Sévigné, [Marie de Rabutin, Marquise de] née en 1626, morte en 1696.
Elle est dans le genre épistolaire ce que Lafontaine est dans le sien, négligée & originale. On s'est souvent efforcé d'imiter son style, & elle a encore ceci de commun avec notre Fabuliste, d'être inimitable comme lui. Le mérite de ses Lettres, qu'on lit toujours avec un nouveau plaisir, ne consiste pas dans un étalage d'esprit ou dans une emphase de sentiment, comme celui d'une infinité d'Auteurs qui nous ont donné des volumes d'Epîtres, sans approcher en aucune façon du naturel, de l'aisance, de la délicatesse, du sel, & de l'agrément, qui présidoient à tout ce que Madame de Sévigné écrivoit. La maniere noble & variée, dont elle exprime sa tendresse pour sa fille, n'empêche pas qu'on ne s'apperçoive de la répétition trop fréquente de ce sentiment ; mais elle la fait pardonner, & jamais les redites ne furent plus agréables & plus intéressantes.

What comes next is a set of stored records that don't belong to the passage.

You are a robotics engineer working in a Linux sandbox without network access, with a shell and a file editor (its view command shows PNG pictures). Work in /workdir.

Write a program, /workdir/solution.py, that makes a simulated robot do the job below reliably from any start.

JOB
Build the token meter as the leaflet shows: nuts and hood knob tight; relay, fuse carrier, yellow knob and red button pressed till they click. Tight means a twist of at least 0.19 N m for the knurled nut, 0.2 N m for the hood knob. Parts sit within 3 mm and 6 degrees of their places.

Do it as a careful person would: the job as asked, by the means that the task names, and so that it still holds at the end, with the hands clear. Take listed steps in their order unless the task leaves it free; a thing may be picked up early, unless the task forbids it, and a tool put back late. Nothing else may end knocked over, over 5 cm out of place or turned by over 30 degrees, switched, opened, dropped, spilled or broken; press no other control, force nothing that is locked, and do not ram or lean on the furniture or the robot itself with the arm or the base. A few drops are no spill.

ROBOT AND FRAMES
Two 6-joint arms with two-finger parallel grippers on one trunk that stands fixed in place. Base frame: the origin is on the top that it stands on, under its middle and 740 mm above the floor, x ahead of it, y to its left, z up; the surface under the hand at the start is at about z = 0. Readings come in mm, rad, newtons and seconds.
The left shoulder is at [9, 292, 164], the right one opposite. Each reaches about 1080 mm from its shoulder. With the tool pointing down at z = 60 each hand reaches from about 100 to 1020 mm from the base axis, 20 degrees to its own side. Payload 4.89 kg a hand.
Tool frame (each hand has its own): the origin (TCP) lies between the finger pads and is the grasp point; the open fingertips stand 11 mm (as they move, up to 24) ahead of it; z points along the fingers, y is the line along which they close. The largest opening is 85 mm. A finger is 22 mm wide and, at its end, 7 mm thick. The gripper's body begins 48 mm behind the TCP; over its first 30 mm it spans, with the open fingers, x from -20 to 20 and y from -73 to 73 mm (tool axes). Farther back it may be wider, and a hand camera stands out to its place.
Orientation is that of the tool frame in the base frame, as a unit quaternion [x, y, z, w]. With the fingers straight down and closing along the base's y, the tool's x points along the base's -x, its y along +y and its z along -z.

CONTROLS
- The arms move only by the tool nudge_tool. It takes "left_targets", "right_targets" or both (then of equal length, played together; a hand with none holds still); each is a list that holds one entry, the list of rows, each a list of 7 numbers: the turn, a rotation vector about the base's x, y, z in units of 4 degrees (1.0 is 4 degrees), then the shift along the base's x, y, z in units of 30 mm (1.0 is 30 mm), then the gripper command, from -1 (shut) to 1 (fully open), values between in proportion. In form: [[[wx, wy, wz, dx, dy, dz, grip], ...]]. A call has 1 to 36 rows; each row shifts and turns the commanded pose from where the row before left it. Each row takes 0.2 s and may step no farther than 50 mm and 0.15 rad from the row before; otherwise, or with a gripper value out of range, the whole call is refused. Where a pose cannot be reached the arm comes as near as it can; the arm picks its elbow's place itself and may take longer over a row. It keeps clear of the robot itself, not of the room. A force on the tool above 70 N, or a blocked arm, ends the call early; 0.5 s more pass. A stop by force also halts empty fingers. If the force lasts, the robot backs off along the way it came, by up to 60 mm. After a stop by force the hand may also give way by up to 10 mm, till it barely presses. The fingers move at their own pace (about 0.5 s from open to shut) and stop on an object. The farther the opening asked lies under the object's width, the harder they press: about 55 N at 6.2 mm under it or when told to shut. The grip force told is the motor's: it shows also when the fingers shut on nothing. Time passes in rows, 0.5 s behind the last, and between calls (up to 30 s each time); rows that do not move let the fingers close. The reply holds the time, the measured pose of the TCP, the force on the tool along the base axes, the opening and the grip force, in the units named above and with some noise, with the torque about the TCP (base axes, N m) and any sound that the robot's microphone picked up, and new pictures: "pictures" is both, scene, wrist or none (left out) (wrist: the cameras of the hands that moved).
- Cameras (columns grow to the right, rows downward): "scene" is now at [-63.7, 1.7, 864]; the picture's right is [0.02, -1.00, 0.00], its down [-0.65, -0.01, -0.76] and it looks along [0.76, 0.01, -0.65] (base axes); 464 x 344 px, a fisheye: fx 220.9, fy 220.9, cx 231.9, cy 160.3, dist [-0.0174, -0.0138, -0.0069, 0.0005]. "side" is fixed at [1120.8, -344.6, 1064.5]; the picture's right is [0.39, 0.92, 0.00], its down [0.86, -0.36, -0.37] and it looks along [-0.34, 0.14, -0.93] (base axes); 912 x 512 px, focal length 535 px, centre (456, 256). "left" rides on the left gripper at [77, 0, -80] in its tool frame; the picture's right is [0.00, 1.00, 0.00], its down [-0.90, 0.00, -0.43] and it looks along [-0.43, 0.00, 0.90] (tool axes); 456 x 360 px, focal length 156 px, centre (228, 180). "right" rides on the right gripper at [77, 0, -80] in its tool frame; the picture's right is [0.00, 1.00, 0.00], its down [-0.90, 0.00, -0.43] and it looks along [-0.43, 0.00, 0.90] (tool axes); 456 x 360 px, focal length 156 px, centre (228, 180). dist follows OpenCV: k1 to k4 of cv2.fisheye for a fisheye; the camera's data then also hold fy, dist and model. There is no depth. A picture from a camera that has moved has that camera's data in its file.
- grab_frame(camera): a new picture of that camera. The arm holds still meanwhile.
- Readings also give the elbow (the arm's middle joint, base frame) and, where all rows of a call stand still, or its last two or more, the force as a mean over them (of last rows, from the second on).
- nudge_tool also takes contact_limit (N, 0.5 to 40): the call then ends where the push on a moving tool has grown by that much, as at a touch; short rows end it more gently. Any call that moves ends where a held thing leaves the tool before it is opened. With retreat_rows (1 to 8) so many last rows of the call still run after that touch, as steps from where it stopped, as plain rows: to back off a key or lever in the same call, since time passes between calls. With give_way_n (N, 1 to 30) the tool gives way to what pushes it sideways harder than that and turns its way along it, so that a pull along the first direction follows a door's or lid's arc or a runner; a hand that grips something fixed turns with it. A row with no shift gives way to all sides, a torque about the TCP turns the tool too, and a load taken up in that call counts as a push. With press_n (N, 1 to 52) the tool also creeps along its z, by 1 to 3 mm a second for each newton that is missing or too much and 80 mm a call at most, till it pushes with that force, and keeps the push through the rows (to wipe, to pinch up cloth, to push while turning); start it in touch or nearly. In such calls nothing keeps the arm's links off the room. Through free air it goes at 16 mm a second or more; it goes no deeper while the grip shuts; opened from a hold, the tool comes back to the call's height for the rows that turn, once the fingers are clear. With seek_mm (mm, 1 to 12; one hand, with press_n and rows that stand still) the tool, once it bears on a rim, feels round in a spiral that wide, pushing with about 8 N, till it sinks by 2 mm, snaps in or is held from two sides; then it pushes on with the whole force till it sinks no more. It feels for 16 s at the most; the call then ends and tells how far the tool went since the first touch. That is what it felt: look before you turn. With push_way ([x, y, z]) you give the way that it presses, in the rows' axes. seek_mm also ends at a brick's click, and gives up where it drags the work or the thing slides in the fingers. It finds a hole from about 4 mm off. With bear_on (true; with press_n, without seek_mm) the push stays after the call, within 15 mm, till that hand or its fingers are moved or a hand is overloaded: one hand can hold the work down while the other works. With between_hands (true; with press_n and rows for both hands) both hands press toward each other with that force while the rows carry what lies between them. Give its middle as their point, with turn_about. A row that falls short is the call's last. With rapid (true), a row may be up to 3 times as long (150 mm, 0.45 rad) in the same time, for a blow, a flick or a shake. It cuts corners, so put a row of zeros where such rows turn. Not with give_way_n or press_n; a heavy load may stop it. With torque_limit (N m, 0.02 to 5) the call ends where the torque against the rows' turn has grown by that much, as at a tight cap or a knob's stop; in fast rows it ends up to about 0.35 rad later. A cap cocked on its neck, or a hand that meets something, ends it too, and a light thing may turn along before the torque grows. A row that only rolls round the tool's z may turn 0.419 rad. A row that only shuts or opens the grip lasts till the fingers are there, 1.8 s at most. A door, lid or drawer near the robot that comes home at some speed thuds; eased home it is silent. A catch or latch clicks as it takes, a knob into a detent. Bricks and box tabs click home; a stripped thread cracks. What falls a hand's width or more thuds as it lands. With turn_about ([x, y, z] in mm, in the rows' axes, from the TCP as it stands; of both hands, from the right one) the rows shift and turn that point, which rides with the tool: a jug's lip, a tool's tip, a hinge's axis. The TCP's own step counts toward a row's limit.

Si l'expression de la sensibilité inépuisable de son cœur paroît quelquefois emprunter le langage de l'esprit, ce n'est que pour produire de ces traits fins & délicats, fruit d'une imagination tendre & vive, & rendus dans un style qui peint & anime tout. Les anecdotes curieuses, les particularités intéressantes, les applications ingénieuses, prennent, sous sa plume, une tournure & des graces qui la rendent le modele & le désespoir de ceux qui voudroient tenter de l'imiter. Elle a l'art de faire partager tous ses sentimens à son Lecteur ; on rit ou l'on s'afflige avec elle, on adopte ses intérêts, on souscrit à ses louanges & à ses censures, on applaudit aux jugemens qu'elle porte sur les plus célebres Auteurs de son Siecle ; mais on ne croit pas toujours ses prédictions, sur-tout quand elle dit de Racine, qu'on s'en dégoûtera comme du Café. On ne s'est dégoûté ni de l'un ni de l'autre, mais bien des Tragédies de Pradon, qu'elle protégeoit ; ce qui prouve combien les séductions de Société sont excessives, & principalement dans l'esprit des femmes.
L'originalité & la grace qu'elle a dans ses Ecrits, elle les avoit dans sa conversation. Un jour, entendant un Credo en musique, elle s'écria tout haut : Ah ! que cela est faux ! & ajouta tout de suite : C'est du chant que je parle.